Le Dao De Jing est aussi un manuel de politique magico-mystique. Si on "non-agit" (wúwéi 無爲) la nature et ses dix mille êtres croissent et se multiplient. Si on ne cherche pas à gouverner les hommes, ils s’auto-organisent spontanément de la meilleure façon possible. Cette idée qui peut sembler libertaire doit être remise en contexte.


D’un côté, elle se fonde sur l’antique croyance chamanique d’une action efficace du Prince par le jeu des correspondances entre les microcosmes et le macrocosme. Ainsi le simple fait pour celui qui dispose du Mandat du Ciel de décrire dans sa maison la suite des saisons en déménageant régulièrement d’une salle à l’autre, assure que la pluie viendra à son heure féconder les champs, que l’hiver durera le temps voulu, etc.


L’inaction apparente n’empêche pas l’action effective. Si la circulation saisonnière dans sa maison assure la bonne marche de l’empire, c’est parce qu’il y a "résonance" et effet d’entraînement — ou d’engrenage — entre la maison du Prince et son empire. C’est-à-dire que la maison du Prince est conçue comme une représentation homothétique du monde. D’ailleurs, les éclipses, famines ou inondations sont interprétées aussitôt comme un dérèglement des mœurs dans la maison du Prince.


D’autre part, cette idée d’une inaction efficace a pu être prônée par des penseurs plus rationnels, quand ils souhaitaient contenir les caprices des princes et limiter leurs dégâts sur le peuple.

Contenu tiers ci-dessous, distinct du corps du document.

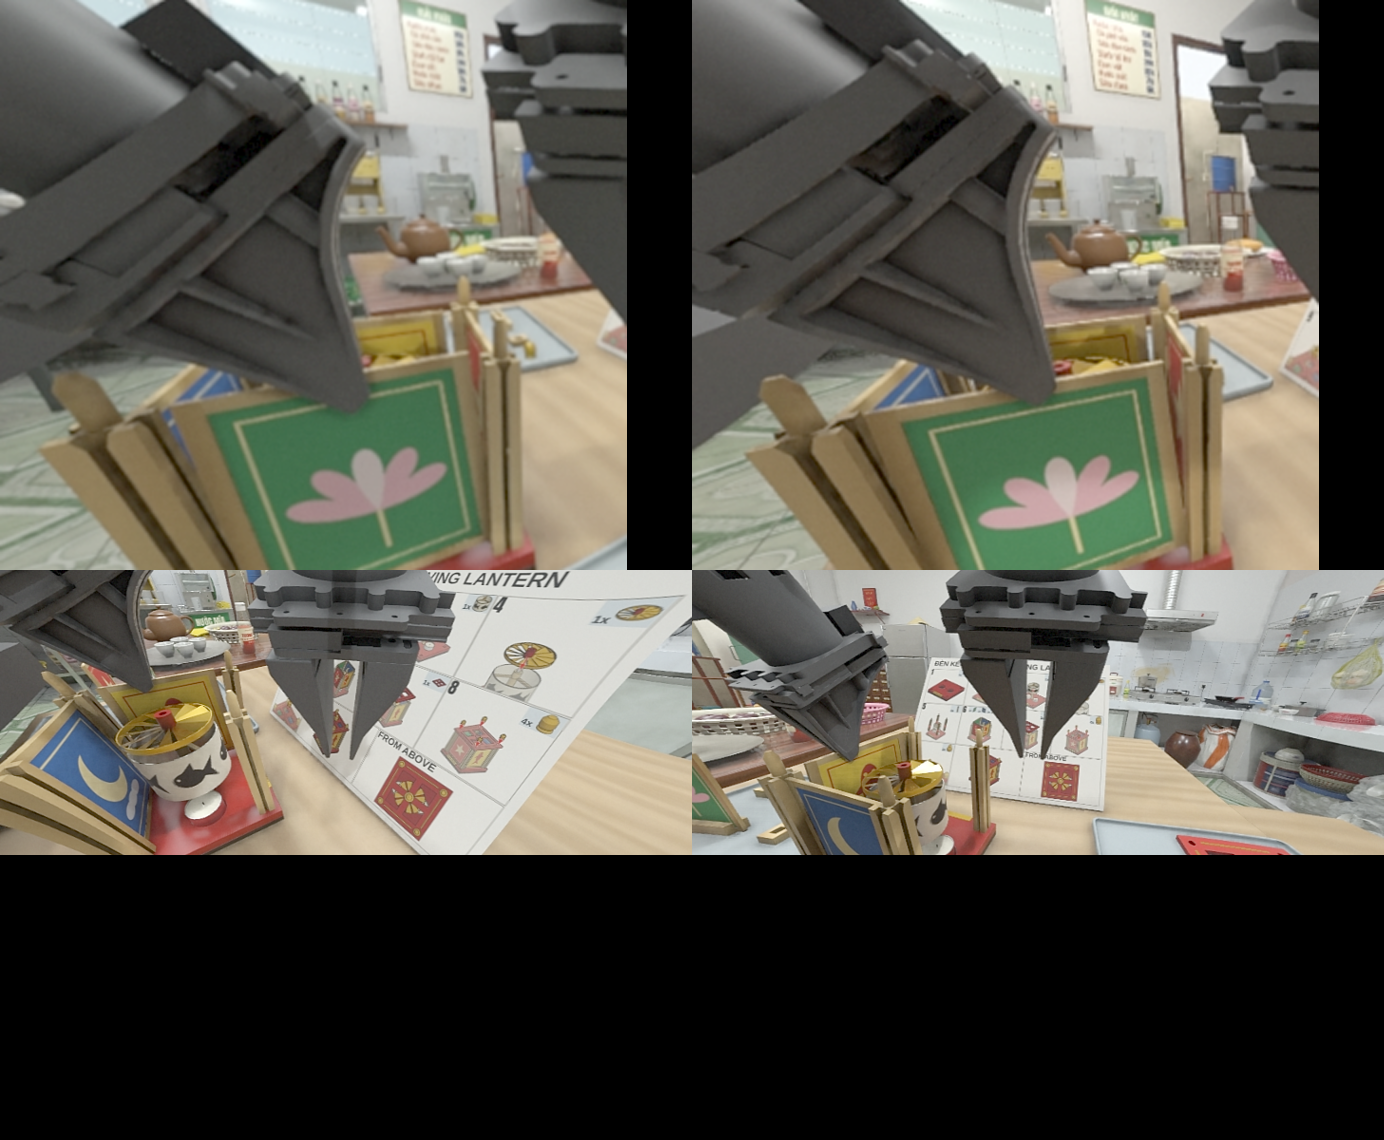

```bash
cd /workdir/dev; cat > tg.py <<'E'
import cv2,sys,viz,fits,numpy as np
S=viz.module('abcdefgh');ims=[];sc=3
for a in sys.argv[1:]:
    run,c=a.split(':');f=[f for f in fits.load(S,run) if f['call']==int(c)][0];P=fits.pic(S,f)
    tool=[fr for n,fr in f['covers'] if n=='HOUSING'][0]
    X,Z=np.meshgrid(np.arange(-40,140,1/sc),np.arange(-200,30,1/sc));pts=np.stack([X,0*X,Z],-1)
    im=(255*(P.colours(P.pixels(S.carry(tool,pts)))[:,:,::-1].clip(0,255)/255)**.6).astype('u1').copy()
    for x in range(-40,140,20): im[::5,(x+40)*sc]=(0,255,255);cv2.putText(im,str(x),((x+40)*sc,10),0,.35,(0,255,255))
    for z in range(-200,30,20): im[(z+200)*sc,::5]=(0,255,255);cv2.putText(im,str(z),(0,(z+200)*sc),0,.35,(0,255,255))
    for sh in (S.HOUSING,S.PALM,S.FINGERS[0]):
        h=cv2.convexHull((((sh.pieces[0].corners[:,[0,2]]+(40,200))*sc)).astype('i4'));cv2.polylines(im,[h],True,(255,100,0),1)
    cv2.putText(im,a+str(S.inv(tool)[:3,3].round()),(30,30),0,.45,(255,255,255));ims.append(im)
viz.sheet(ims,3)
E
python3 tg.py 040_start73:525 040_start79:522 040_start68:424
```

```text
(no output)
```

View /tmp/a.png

L’activité de certains artisans est minutieusement décrite par Zhuang Zi. Il montre un boucher ou un charron qui ont acquis la plus grande maîtrise de leur art après des années d’apprentissage, mais surtout, ils peuvent oublier les règles et la matière qu’ils travaillent, conduits par le Tao. Ils laissent les gestes et leur corps opérer seul, sans intention consciente de la volonté. L’art le plus humble permet à tous d’atteindre un absolu. Le confucianisme préférait restaurer les hiérarchies : "Même subalternes, tous les arts et les places sont respectables. Mais à trop vouloir y chercher, on s’y enferme. L’honnête homme n’aura pas de métier."